Le principe du pompage optique inventé par Kastler a été appliqué au cas de l’hélium par [Colegrove et al., 63], le pompage optique ayant lieu à partir d’un niveau métastable. Notre équipe à l’ENS s’est alors attachée à développer une technique permettant de porter à basse température des échantillons d’hélium-3 polarisés à température ambiante par pompage optique. Certaines propriétés de transport ont été étudiées dans le gaz (ondes de spin [Tastevin, 87], conduction de la chaleur [Larat et al., 90]). D’autres expériences sont menées actuellement : étude du diagramme d’équilibre liquide/gaz de l’hélium-3 pur ; étude des solutions diluées d’hélium-3 dans l’hélium-4 ; extension de la gamme de température accessible par la construction d’un cryostat amagnétique, permettant ainsi de porter le liquide à une température inférieure à la température de Fermi (régime dégénéré).

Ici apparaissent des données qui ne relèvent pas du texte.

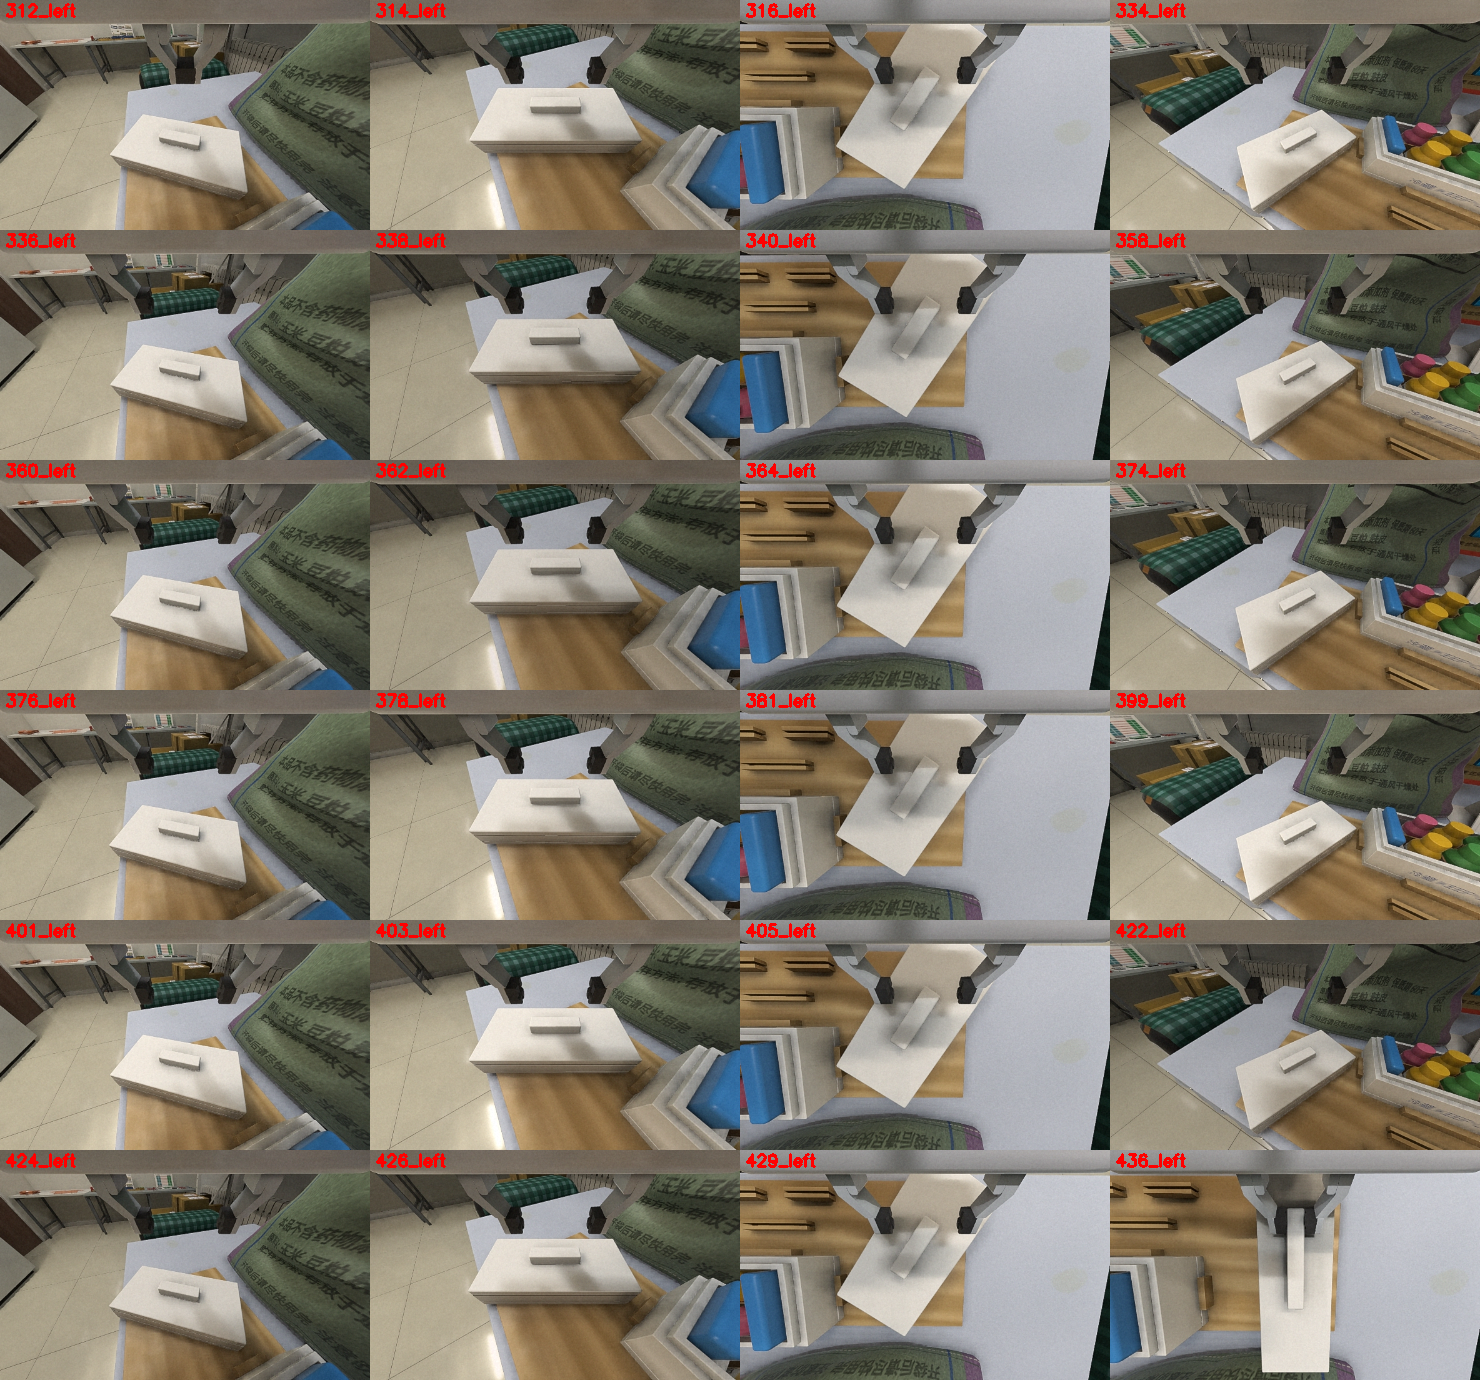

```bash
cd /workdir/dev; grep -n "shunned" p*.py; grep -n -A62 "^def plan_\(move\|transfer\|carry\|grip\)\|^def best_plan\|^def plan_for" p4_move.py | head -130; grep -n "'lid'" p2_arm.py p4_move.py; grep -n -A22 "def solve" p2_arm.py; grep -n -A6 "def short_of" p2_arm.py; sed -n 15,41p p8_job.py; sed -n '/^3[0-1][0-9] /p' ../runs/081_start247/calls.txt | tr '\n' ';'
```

Notons que l’intérêt de l’hélium-3 polarisé déborde largement du champ des basses températures. Ainsi, les magnétomètres à hélium sont utilisés pour mesurer de très faibles variations du champ magnétique terrestre ou spatial [Schearer, 85]. Ces magnétomètres fonctionnent à toutes températures, consomment peu d’énergie et sont commercialisés aux Etats-Unis par Texas Instrument. De même, en physique nucléaire l’hélium-3 polarisé à température ambiante est utilisé comme cible pour des expériences de collisions (« scattering ») destinées par exemple à mesurer la fonction d’onde des trois nucléons ou la structure électrique et magnétique du neutron [Woodward, 90]. L’hélium-3 polarisé peut également servir en physique nucléaire de filtre à état de spin du neutron pour polariser des faisceaux de neutron [Coulter et al., 90]. Pour une revue plus détaillé des applications de l’hélium-3 polarisé, se reporter à [Schearer, 85] et [Leduc, 90].
Le but de mon travail a été d’améliorer les conditions du pompage optique de l’hélium pour pouvoir obtenir les fortes polarisations nucléaires nécessaires tant pour les expériences à basses températures en cours au laboratoire que pour les diverses applications de l’hélium polarisé à température ambiante. Pour ce faire, j’ai orienté mes recherches dans deux directions :
* développement d’un laser bien adapté au pompage optique de l’hélium ; il s’agissait ainsi de construire un laser à solide à la fois pratique d’emploi, de forte puissance (plusieurs watts en continu à 1,0803BCm) et possédant des caractéristiques spectrales (longueur d’onde et structure de mode) requises par le pompage optique de l’hélium ;
* amélioration des taux de polarisation nucléaire par pompage optique ; ceci a comporté une étude des polarisations obtenues dans des mélanges hélium-3/hélium-4, avec une extension à ce cas d’un modèle existant rendant compte de la cinétique du pompage dans l’hélium-3 pur [Nacher et al, 85].